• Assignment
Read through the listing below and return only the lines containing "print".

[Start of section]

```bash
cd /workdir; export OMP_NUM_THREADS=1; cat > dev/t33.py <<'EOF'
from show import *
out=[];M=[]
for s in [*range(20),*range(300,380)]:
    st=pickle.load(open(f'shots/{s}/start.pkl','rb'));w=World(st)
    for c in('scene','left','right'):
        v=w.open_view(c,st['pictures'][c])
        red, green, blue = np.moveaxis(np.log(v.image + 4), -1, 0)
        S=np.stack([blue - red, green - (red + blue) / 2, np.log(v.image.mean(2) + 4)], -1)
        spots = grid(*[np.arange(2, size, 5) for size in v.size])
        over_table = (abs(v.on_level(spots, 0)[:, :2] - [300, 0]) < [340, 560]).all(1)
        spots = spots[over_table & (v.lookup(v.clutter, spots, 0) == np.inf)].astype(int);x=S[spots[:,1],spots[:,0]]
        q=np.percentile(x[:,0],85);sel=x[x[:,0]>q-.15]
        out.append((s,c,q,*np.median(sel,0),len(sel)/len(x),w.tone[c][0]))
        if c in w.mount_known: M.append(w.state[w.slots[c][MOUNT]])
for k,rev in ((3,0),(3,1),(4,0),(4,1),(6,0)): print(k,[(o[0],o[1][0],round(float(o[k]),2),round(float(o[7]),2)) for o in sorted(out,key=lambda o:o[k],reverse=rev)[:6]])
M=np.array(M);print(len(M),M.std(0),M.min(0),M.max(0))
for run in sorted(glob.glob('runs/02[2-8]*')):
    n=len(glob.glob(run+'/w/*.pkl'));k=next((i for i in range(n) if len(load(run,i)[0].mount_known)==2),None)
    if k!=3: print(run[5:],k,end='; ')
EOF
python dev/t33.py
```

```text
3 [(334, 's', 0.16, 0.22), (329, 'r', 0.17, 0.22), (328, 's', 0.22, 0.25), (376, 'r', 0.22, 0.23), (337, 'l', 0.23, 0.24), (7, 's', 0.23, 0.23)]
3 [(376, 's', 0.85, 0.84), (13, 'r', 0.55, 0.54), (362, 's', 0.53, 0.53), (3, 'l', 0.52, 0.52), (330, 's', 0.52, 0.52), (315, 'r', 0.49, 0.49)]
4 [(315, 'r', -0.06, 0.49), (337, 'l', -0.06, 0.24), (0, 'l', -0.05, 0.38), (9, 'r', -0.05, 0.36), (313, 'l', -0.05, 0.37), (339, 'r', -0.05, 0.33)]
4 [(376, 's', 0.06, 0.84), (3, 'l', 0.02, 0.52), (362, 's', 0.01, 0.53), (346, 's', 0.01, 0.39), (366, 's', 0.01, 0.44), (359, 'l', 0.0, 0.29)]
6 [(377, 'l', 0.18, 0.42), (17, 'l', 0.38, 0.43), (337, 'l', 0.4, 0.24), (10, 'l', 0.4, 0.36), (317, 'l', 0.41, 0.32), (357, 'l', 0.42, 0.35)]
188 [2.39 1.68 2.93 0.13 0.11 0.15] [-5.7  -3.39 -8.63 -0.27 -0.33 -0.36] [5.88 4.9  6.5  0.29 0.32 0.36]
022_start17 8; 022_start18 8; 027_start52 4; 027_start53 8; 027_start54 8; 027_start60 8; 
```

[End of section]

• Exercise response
for k,rev in ((3,0),(3,1),(4,0),(4,1),(6,0)): print(k,[(o[0],o[1][0],round(float(o[k]),2),round(float(o[7]),2)) for o in sorted(out,key=lambda o:o[k],reverse=rev)[:6]])
M=np.array(M);print(len(M),M.std(0),M.min(0),M.max(0))
    if k!=3: print(run[5:],k,end='; ')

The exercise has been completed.